セッション情報 シンポジウム2 「原因不明消化管出血の診断と治療の最前線」

タイトル S2-10:

原因不明消化管出血に対する治療方針の検討~血管性病変について~

演者 深田 憲将(関西医科大学 内科学第3講座)
共同演者 若松 隆宏(関西医科大学 内科学第3講座), 島谷 昌明(関西医科大学 内科学第3講座), 岡崎 和一(関西医科大学 内科学第3講座)
抄録 【目的】原因不明消化管出血(OGIB)に対するカプセル内視鏡(CE)、ダブルバルーン内視鏡(DBE)の有用性は明らかであるが、血管性病変はDBEで観察時に止血しており、出血源を同定することが困難な場合や、再発例もあり治療に難渋する例も多い。今回OGIBで認めた血管性病変の治療方針について検討を行った。【方法】2006年1月から2013年3月までにDBEにより判明した、血管性病変34例47件、及びCEで認めた血管性病変が疑われた72例80件で検討を行った。【結果】DBEで血管性病変を認めた47件の内訳は平均年齢64.7±11.3歳、男性20件女性27件であった。抗凝固薬服用4例、抗血小板薬内服4例、透析6例で透析例のうち2例で抗血小板薬が使用されていた。当院では2008年12月にCEを導入したが、CE導入前(前期群)にDBEで血管性病変と診断されたのは14例25件、CE導入後(後期群)は20例22件であった。後期群では全例DBE前にCEが行われていた。前期群で止血処置が行われたのは12件、後期群で止血処置が行われたのは20件であった(p=0.046)。前期群の2例12件に再出血を認めそれぞれ10回、2回のDBEを行い止血処置の追加を行った。いずれの症例も大動脈弁置換術後で抗凝固薬が使用されており、1例は多発する血管拡張、1例は止血部からの再出血であった。後期群の5例6件に再出血を認め5件にCEを再度施行し、1例はCEで出血所見なし、1例はCE15日後に原疾患により死亡、3例でDBEが施行され、それぞれ再出血源不明、門脈圧亢進症性腸症、出血性血管拡張であった。

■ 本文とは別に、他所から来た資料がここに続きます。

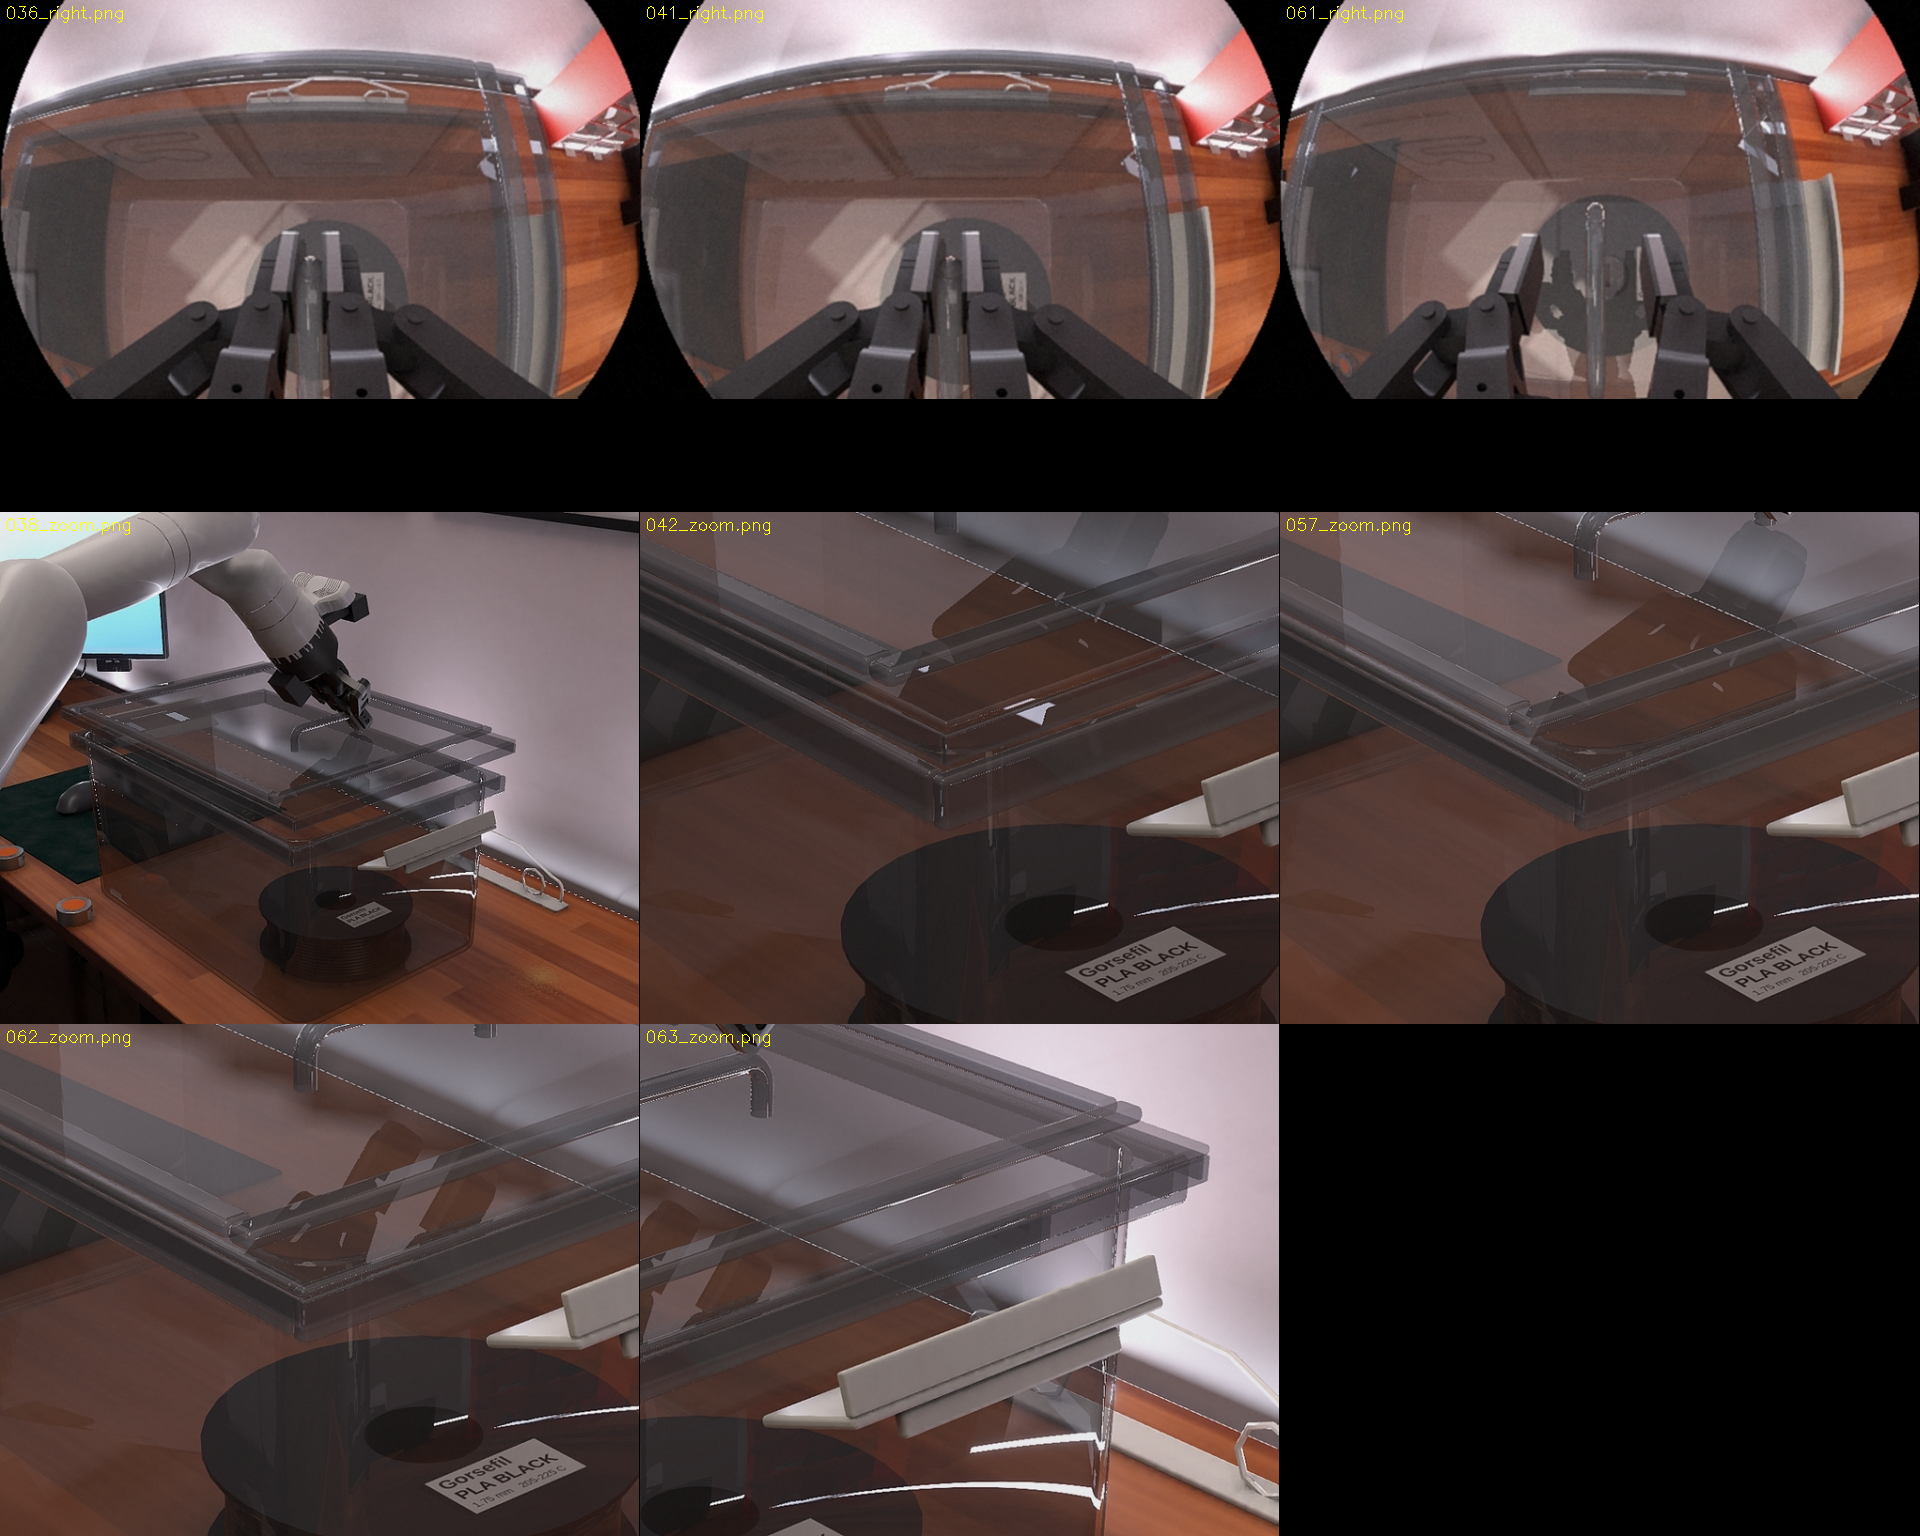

CEで血管性病変を認めた80件のうち、出血あり28.5%(23/80)、出血なし71.5%(57/80)であった。出血例の26.1%(6/23)、出血なしの9.3%(5/54)で再出血を認め、CEで出血を認めた場合再出血率が高い傾向であった(p=0.055)。【結語】CE導入後血管性病変に対する止血率の向上が見られた。また、再出血例に対してもCEは再DBE施行の判断に有用であった。CEで出血を認めない場合には再出血をきたす可能性が低く、患者負担を軽減させ効率的な対応が可能となる可能性が示唆された。